Dua Mahasiswa Udayana Tenggelam di Pantai Tegalwangi

Rep: Mutia Ramadhani/ Red: Yudha Manggala P Putra
Republika/Yasin Habibi
Ilustrasi.
Ilustrasi.

REPUBLIKA.CO.ID, JIMBARAN -- Dua mahasiswa Universitas Udayana, Provinsi Bali ditemukan tak bernyawa saat berenang di Pantai Tegalwangi, Jimbaran, Kabupaten Badung, Selasa (14/11) malam. Keduanya bernama I Putu Edi Putra Juliawan (19 tahun) asal Kintamani, Bangli dan I Gede Agus Aditya Putra (19) asal Kerambitan, Tabanan.

Kepala Kantor SAR Denpasar, Ketut Gede Ardana mengatakan tim baru mengerahkan anggota untuk mencari jasad korban sekitar pukul 18.40 WITA. Kendaraan dan peralatan penunjang disiapkan, seperti truk dan mobil penyelamat yang membawa kapal karet dan peralatan SAR lainnya.

Menurut kesaksian seorang petugas keamanan, Kadek Ardana, dan teman kedua korban yang selamat, kedua korban asik berenang sejak pukul 17.00 WITA. Air laut mendadak pasang sekitar pukul 18.15 WITA dan menarik tiga orang dari mereka.

"Satu orang berhasil diselamatkan turis asing, sementara dua orang tenggelam terbawa arus," kata Gede Ardana kepada Republika.co.id, Rabu (15/11).

Tim SAR menyisir bibir pantai sekitar pukul 18.55 WITA, tepatnya sekitar lokasi korban terseret arus.
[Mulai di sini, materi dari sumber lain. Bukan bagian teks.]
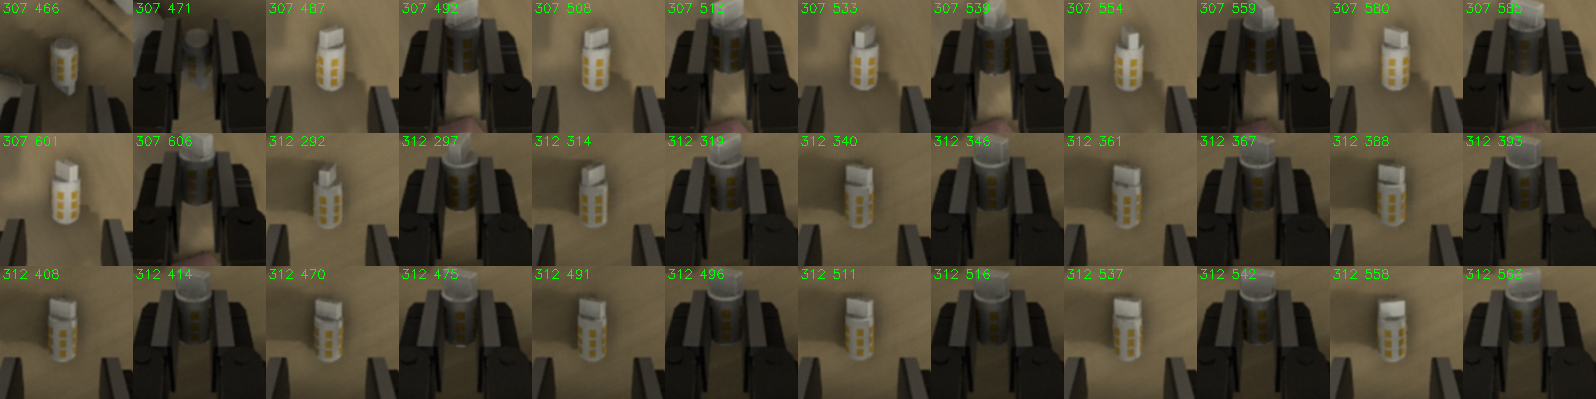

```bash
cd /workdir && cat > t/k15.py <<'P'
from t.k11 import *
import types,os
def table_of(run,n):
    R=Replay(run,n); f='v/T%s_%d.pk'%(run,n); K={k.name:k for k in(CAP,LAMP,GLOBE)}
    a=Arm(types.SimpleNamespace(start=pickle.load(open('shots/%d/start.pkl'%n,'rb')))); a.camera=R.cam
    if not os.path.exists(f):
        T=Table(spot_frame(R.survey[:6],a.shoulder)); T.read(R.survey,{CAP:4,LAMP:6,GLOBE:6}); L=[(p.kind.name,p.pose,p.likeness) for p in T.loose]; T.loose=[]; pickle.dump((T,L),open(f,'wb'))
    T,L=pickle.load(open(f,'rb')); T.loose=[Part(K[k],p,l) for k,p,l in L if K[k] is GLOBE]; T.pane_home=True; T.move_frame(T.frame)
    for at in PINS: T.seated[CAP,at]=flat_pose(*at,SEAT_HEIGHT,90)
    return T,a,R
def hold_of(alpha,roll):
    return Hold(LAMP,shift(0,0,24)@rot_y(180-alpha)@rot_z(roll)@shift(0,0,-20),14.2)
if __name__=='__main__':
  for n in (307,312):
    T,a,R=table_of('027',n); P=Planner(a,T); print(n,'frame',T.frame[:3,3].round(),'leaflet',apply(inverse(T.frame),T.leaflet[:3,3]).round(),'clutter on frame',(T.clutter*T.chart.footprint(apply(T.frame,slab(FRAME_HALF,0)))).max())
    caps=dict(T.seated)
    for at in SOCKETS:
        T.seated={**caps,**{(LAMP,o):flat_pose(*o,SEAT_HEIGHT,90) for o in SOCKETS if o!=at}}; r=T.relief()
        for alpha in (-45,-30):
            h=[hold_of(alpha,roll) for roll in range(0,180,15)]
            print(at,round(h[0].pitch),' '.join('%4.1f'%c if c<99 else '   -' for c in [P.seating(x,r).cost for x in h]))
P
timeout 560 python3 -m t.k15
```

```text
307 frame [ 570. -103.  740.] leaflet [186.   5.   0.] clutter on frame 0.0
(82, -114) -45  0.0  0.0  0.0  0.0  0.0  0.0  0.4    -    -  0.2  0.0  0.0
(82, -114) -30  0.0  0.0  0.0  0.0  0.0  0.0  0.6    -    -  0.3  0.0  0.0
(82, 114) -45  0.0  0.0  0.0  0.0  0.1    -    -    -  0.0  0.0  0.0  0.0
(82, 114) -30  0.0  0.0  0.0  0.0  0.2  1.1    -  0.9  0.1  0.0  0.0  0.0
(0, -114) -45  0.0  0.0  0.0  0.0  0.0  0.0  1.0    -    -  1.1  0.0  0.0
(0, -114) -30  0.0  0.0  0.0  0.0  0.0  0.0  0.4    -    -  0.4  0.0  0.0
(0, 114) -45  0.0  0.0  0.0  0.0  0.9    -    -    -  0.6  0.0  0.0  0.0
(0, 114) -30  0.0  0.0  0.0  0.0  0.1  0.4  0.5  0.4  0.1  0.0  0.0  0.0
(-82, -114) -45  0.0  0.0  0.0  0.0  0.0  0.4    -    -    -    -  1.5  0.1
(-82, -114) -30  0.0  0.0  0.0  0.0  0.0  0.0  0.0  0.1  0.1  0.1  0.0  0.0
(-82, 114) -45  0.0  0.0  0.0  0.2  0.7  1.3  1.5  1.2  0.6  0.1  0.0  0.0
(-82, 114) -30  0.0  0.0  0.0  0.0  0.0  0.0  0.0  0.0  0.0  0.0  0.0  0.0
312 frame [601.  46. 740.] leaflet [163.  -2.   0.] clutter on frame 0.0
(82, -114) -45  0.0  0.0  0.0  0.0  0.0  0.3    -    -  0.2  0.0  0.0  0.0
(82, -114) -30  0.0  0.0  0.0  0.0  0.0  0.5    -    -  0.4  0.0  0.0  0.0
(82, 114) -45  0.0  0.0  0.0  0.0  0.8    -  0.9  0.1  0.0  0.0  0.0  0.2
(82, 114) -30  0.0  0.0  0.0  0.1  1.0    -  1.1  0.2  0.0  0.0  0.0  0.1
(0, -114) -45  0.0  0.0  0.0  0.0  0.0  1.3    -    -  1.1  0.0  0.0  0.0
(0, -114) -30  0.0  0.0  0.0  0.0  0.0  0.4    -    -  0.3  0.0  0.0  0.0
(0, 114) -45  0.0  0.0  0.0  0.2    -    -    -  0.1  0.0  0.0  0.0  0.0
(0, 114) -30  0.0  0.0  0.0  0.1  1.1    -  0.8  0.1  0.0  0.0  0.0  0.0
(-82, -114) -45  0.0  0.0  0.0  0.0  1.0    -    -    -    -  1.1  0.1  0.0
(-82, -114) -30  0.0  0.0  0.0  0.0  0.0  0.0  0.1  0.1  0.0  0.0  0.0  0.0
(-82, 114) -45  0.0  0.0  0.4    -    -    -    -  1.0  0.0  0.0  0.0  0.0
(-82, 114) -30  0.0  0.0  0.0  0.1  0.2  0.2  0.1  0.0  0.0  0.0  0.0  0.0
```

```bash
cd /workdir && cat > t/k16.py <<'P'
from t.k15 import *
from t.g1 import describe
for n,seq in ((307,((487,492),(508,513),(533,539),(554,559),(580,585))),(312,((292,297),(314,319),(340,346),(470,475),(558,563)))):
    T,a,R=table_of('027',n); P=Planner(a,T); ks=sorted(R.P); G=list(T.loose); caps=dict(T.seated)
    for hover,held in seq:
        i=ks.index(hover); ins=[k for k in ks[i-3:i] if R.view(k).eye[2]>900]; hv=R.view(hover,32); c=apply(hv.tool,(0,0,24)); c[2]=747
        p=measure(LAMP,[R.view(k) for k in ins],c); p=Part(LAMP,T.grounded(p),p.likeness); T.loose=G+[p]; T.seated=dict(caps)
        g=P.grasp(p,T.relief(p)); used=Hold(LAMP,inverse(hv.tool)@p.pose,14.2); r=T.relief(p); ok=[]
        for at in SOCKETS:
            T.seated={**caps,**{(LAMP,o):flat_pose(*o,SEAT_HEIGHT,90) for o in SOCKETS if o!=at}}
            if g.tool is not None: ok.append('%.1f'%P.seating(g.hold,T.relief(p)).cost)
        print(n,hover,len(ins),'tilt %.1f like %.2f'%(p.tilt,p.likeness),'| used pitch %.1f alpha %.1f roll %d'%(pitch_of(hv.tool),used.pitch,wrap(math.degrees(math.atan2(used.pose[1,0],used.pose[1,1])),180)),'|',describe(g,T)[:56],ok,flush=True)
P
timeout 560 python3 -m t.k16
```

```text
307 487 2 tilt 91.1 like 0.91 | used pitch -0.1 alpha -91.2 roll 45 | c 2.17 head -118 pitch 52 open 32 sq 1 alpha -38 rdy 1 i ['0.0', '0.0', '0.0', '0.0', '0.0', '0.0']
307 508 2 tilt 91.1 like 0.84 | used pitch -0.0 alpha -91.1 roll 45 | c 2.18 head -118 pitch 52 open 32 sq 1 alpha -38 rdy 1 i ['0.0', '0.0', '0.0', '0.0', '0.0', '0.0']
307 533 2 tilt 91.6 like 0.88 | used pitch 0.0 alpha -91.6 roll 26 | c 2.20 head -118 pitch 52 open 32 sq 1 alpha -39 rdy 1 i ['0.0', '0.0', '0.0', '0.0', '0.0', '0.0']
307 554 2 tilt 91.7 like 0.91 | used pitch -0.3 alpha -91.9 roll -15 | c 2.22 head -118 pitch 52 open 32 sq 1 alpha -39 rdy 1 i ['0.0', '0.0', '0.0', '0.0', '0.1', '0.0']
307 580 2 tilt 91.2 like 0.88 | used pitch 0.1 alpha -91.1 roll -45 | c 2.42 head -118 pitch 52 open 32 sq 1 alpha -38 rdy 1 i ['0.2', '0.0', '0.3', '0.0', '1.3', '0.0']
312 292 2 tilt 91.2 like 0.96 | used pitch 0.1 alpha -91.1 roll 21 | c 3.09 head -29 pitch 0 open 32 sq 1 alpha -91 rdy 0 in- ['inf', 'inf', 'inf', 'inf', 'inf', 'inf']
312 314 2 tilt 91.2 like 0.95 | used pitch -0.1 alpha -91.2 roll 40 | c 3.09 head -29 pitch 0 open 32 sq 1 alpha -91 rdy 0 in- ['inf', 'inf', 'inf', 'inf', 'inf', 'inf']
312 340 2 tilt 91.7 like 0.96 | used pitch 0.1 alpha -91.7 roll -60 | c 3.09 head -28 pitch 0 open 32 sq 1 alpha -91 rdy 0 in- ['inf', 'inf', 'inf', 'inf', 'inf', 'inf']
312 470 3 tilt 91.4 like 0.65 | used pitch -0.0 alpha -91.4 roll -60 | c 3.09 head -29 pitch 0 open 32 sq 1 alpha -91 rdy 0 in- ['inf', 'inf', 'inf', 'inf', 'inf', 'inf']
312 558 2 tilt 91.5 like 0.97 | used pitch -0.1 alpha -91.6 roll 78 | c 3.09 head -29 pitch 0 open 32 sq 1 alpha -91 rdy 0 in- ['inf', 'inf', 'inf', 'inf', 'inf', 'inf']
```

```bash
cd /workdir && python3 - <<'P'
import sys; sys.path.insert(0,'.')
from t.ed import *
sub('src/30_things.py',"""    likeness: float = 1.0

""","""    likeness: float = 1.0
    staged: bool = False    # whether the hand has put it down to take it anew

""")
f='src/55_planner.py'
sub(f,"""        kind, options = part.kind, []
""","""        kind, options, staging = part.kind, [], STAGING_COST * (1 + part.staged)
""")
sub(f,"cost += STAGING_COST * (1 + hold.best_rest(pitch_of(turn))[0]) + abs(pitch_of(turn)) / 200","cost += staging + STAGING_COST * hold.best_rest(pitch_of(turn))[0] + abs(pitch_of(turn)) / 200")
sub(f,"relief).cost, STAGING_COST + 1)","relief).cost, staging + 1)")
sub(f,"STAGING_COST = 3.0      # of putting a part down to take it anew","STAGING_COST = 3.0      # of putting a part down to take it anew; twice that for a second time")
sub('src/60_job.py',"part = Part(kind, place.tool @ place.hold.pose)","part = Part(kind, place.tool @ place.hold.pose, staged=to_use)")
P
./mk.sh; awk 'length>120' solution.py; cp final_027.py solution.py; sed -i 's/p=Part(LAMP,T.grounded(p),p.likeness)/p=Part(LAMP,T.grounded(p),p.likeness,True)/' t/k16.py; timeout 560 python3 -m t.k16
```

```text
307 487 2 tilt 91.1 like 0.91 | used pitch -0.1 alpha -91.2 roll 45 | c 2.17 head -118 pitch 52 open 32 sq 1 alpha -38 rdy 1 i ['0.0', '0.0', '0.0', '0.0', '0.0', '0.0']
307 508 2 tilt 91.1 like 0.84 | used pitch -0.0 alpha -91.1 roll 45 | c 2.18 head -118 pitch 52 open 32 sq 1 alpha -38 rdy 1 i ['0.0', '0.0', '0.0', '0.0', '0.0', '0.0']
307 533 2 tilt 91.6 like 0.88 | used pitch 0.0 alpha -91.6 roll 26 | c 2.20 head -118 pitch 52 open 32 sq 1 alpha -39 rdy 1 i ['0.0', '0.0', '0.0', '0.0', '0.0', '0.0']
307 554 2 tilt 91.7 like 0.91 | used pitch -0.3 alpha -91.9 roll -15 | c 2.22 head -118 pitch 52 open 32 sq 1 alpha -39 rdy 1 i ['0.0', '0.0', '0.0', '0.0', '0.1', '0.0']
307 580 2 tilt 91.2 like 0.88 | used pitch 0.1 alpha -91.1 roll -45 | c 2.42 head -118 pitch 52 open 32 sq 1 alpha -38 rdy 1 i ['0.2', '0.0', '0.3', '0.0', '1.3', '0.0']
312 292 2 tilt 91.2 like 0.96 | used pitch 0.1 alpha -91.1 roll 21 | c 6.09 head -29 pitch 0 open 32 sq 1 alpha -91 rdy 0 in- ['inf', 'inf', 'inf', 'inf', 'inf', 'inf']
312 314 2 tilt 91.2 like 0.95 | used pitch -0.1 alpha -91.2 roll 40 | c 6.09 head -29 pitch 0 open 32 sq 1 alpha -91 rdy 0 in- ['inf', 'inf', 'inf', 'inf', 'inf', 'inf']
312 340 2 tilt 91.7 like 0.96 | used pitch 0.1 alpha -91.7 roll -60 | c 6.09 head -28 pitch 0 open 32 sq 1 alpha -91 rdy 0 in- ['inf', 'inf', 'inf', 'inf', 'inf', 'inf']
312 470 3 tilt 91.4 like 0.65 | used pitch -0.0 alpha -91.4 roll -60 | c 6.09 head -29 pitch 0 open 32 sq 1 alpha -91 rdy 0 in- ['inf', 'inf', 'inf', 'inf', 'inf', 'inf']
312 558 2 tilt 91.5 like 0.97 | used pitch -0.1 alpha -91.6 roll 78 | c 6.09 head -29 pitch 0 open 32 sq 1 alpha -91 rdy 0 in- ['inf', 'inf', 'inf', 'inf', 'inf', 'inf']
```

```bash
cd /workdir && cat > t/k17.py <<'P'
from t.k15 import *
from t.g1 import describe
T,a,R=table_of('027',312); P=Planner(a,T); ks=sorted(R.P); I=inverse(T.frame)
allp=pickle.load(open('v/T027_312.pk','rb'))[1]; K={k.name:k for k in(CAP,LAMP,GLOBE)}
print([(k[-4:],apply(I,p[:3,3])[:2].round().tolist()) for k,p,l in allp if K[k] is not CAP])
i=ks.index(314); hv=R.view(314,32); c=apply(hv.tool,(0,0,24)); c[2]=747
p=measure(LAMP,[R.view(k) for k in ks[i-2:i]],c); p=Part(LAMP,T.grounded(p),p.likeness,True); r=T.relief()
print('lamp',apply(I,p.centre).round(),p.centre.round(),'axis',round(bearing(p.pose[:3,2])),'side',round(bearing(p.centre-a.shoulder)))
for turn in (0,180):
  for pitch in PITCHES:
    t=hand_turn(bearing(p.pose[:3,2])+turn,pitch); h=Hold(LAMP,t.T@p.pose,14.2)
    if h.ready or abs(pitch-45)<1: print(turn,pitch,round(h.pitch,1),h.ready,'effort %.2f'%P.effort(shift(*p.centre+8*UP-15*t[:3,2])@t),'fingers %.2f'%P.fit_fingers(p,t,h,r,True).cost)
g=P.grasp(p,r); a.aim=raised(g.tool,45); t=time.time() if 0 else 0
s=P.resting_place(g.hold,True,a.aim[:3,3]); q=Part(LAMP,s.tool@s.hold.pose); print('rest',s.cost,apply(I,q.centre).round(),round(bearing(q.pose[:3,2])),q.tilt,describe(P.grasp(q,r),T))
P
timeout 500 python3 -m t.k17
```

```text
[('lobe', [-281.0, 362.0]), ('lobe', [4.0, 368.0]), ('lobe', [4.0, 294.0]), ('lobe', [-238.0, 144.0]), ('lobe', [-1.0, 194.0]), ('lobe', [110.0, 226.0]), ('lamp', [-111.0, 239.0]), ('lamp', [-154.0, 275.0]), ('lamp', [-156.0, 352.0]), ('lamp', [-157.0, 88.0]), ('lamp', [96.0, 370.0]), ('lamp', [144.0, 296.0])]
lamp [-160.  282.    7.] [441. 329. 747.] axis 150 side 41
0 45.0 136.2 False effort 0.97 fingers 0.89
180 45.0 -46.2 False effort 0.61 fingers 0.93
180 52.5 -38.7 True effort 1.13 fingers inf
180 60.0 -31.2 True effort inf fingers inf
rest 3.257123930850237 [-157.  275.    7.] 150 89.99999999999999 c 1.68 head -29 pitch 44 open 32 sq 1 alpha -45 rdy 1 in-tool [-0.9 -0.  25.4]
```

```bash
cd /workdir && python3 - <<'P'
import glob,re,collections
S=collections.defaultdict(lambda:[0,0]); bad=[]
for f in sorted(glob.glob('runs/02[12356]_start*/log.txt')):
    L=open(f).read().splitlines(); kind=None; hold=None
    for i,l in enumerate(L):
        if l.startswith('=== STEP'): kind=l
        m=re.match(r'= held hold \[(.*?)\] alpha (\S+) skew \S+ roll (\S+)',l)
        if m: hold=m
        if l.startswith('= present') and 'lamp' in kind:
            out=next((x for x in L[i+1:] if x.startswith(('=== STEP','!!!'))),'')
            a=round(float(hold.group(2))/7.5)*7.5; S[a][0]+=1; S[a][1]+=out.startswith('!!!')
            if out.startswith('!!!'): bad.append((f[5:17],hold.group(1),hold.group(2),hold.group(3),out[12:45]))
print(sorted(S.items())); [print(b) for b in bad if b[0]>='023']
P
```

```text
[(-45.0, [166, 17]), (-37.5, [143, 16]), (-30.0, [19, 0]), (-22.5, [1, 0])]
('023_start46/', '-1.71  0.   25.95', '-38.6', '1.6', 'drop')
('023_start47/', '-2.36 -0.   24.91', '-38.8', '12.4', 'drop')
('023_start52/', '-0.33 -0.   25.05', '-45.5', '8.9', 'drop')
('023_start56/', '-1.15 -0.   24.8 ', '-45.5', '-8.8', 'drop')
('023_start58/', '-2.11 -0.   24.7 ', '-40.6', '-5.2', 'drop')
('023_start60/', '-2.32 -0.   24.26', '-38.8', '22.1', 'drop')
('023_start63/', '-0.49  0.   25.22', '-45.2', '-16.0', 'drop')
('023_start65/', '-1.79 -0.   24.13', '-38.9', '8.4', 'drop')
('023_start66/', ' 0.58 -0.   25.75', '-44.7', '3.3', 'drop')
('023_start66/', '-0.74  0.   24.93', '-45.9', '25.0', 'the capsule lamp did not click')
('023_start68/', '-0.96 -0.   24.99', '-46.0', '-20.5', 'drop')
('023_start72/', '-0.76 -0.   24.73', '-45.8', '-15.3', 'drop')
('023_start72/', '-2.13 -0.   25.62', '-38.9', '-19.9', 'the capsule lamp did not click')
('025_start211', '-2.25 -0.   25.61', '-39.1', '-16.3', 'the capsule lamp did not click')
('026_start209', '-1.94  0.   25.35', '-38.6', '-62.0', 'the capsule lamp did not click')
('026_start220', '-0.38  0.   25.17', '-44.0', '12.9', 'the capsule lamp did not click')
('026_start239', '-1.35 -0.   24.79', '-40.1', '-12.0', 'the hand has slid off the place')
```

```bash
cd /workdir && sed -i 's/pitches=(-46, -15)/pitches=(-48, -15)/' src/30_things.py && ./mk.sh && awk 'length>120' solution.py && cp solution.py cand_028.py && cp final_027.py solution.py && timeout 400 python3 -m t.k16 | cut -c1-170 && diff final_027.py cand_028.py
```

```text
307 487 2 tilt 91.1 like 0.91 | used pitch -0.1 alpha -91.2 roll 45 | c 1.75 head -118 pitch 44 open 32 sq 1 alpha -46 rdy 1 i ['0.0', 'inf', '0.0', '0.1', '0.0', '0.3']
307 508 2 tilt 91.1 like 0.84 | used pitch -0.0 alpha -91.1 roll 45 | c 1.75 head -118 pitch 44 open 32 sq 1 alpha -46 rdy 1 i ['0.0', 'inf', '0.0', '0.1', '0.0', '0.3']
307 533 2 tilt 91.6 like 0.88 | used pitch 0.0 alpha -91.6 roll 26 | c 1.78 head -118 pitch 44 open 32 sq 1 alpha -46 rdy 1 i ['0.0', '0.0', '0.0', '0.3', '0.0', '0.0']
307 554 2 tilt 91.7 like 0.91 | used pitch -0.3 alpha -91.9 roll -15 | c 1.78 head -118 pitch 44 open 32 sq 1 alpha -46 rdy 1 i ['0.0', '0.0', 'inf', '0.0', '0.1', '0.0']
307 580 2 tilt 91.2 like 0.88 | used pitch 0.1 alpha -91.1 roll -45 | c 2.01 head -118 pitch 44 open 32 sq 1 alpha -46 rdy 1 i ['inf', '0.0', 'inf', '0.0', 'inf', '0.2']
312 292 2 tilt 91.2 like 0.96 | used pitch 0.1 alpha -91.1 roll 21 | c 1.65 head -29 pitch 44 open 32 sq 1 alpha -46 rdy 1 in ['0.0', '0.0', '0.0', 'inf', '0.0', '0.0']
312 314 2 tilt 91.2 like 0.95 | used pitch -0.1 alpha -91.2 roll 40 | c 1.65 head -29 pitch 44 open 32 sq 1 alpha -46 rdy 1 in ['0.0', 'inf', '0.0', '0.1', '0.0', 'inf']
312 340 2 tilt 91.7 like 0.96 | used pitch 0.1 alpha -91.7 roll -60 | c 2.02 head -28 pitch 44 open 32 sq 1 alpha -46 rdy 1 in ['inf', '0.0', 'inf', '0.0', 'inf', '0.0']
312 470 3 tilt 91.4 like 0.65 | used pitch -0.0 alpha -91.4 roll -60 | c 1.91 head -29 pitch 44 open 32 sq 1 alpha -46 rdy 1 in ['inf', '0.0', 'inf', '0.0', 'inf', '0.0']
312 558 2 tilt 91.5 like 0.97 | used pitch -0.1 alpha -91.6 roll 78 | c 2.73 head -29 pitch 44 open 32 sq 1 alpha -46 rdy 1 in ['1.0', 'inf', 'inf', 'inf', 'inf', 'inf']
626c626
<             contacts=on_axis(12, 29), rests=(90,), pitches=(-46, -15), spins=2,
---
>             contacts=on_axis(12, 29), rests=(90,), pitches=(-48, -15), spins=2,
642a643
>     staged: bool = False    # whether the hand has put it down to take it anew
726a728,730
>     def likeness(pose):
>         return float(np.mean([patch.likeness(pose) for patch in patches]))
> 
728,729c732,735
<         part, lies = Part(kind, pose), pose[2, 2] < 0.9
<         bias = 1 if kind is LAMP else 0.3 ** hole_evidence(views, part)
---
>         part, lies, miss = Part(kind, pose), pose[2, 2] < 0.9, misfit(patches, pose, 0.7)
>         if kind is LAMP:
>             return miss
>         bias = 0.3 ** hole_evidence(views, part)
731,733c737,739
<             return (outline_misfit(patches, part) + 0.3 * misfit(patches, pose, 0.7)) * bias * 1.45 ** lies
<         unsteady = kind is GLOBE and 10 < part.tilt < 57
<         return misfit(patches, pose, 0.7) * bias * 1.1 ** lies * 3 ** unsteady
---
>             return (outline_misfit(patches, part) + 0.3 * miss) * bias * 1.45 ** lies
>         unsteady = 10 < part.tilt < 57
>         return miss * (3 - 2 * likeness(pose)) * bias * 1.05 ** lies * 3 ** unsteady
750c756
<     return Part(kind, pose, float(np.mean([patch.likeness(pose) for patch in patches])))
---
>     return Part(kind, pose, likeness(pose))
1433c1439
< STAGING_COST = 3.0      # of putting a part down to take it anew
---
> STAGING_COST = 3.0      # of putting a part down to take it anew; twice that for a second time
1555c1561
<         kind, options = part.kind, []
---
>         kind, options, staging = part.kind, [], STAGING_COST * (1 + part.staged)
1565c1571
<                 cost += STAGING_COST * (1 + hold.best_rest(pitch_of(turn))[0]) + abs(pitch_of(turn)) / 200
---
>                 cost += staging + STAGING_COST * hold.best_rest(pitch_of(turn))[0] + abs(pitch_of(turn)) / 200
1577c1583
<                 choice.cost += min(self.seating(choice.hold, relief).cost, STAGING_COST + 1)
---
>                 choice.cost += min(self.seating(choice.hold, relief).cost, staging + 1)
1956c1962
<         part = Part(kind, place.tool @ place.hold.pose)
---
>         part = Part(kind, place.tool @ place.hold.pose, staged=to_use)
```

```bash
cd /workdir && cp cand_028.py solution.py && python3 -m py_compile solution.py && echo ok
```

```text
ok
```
Korban pertama berhasil ditemukan dalam kondisi tak bernyawa pukul 22.30 WITA di sebelah selatan lokasi tenggelam. Jenazahnya langsung dibawa ke RSUP Sanglah menggunakan kendaraan evakuasi.

Pada Rabu (15/11), pukul 06.30 WITA, tim kembali melanjutkan pencarian jasad korban kedua. Jet ski dan kapal karet dari Pantai Muaya mulai diturunkan sejak pukul 05.30 WITA. Tim pun menemukan jasad korban kedua sekitar 10 meter dari bibir Pantai Tegalwangi setelah sempat terombang-ambing ombak. Korban langsung dievakuasi ke rumah duka di Kintamani.

Gede Ardana sempat mengajak keluarga korban dan tim bersembahyang di Pura Segara di Pantai Tegalwangi sebelum melanjutkan pencarian. Keberhasilan evakuasi ini juga tak lepas dari kerja sama dengan Kepolisian Sektor Kuta Selatan, serta rekan dan keluarga korban.